When applied to hard drives, a set of physical drives stores data and one or more sets
of additional drives stores duplicate copies of the data. Mirroring functionality is
provided by software. See also striping and RAID. When applied to system memory,
data in one set of memory modules is duplicated in an identical set of memory
modules.
mm — Millimeter(s).
ms — Millisecond(s).
NAS — Network Attached Storage. NAS is one of the concepts used for implementing
shared storage on a network. NAS systems have their own operating systems,
integrated hardware, and software that are optimized to serve specific storage needs.
NIC — Network interface controller. A device that is installed or integrated in a
system to allow connection to a network.
NMI — Nonmaskable interrupt.
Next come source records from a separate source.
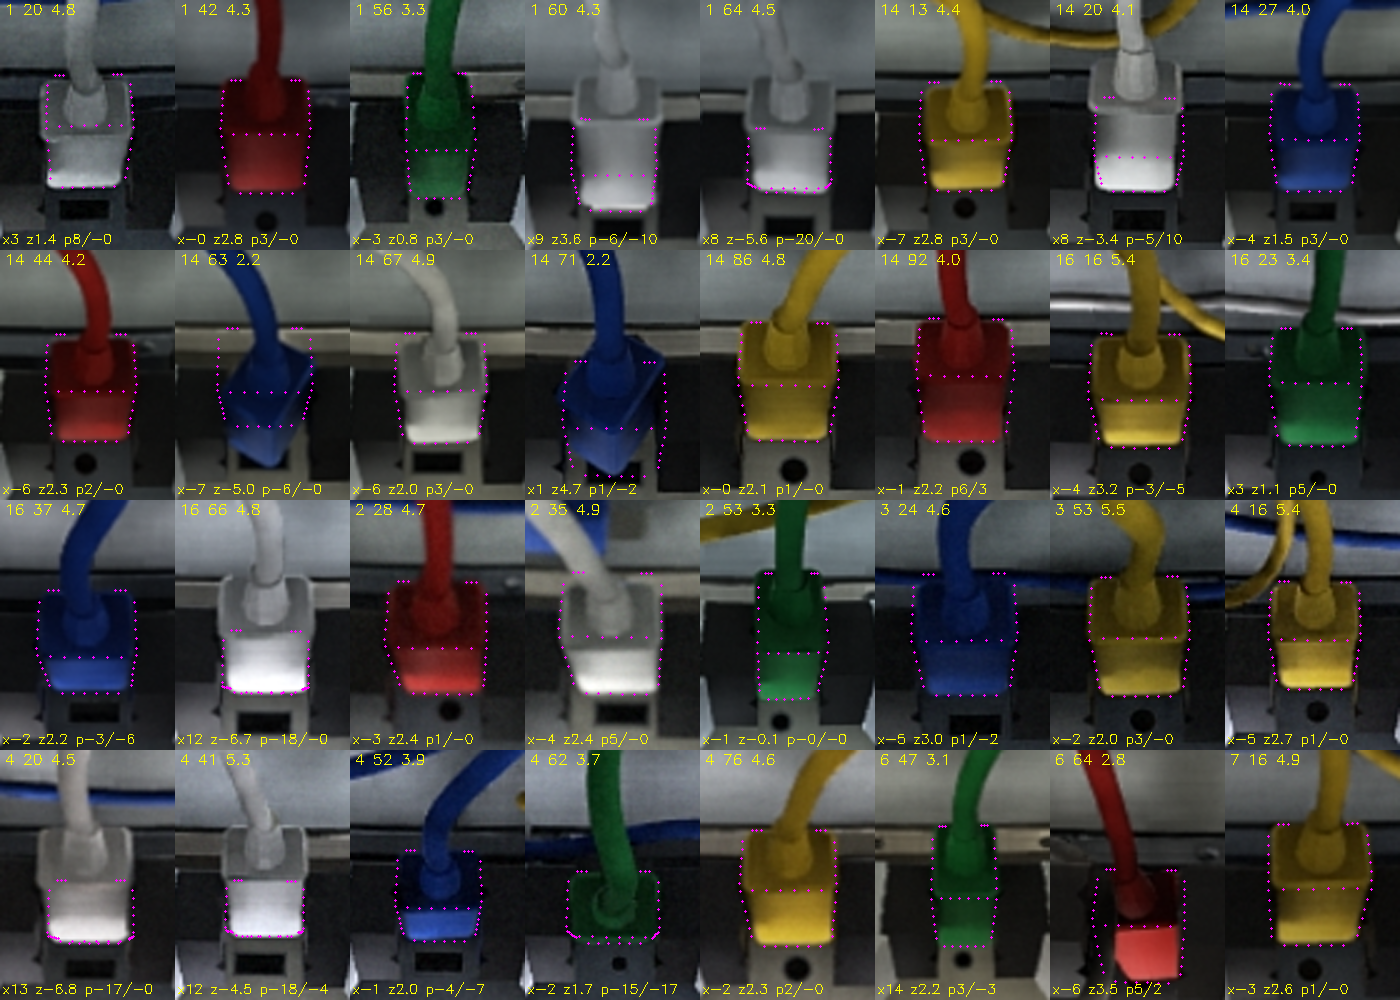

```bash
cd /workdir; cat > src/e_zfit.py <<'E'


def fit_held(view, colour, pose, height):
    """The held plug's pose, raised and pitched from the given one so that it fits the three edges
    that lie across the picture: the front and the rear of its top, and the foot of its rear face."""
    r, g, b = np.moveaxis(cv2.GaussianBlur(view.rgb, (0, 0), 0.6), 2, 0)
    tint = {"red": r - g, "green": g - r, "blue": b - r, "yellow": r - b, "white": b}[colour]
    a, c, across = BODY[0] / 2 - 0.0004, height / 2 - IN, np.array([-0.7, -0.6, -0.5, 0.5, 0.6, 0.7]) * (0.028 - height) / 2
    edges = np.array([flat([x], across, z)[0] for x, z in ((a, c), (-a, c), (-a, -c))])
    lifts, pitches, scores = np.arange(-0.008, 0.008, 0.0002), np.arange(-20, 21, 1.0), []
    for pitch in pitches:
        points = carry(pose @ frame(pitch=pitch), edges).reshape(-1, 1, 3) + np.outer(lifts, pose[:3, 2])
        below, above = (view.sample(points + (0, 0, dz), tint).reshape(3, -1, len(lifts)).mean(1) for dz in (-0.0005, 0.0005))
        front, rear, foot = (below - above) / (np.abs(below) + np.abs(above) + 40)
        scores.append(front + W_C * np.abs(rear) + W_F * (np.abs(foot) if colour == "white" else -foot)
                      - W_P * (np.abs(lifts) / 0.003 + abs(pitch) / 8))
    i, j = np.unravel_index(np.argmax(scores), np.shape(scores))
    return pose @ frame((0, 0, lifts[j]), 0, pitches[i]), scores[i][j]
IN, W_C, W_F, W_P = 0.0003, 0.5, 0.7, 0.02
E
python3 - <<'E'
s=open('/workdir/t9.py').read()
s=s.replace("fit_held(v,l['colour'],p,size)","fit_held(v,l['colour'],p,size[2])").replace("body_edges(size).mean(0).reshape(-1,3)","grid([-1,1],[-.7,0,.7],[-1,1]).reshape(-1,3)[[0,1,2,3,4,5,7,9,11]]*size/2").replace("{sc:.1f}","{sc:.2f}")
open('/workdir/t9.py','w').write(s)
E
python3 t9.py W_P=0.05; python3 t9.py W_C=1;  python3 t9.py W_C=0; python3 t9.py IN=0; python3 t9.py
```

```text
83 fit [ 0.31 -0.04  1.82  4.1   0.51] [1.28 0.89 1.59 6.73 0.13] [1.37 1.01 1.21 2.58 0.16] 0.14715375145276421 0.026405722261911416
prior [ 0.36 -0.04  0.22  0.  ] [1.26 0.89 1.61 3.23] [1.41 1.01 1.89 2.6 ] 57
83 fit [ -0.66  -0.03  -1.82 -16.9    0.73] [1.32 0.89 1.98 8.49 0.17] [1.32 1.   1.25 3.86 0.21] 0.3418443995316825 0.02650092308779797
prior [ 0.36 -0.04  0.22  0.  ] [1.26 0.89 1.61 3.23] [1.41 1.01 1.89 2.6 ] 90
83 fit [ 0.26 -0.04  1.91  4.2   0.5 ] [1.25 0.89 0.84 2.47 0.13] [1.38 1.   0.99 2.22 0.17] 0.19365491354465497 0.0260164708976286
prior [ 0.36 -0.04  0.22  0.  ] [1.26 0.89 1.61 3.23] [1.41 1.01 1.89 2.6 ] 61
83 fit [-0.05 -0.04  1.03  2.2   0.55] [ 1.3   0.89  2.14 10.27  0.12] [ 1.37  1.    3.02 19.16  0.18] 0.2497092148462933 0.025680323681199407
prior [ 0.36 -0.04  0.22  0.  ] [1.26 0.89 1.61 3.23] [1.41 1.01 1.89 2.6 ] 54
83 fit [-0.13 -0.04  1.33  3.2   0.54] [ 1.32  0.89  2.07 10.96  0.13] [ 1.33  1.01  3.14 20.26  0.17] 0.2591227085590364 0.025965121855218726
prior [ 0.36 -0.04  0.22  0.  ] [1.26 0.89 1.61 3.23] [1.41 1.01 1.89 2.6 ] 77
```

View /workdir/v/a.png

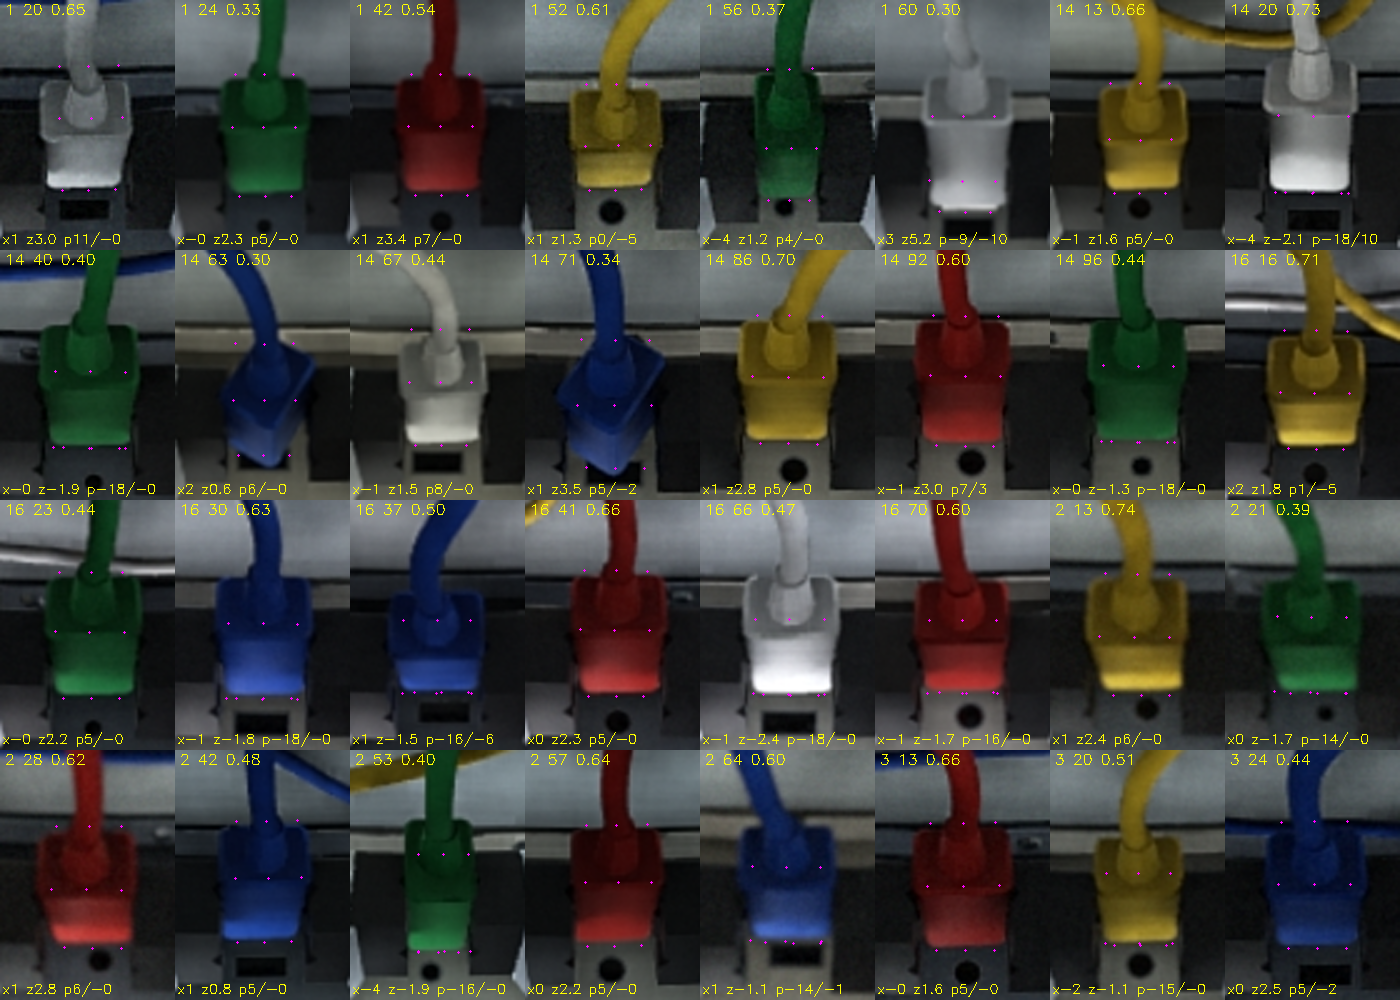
A device sends an NMI to signal the processor about
hardware errors.
ns — Nanosecond(s).
NVRAM — Nonvolatile random-access memory. Memory that does not lose its
contents when you turn off your system. NVRAM is used for maintaining the date,
time, and system configuration information.
parity — Redundant information that is associated with a block of data.
parity stripe — In RAID arrays, the parity-striped hard drive of a set of striped hard
drives contains parity data that enable data recovery in the event that one of the other
hard drives fails.
partition — You can divide a hard drive into multiple physical sections called
partitions with the fdisk command. Each partition can contain multiple logical drives.
You must format each logical drive with the format command.
PCI — Peripheral Component Interconnect. A standard for local-bus
implementation.
PCIe — PCI Express. An improved PCI expansion bus technology that uses one or
multiple full-duplex serial data lines to interface between the CPU and the expansion
card and which greatly increases data bandwidth.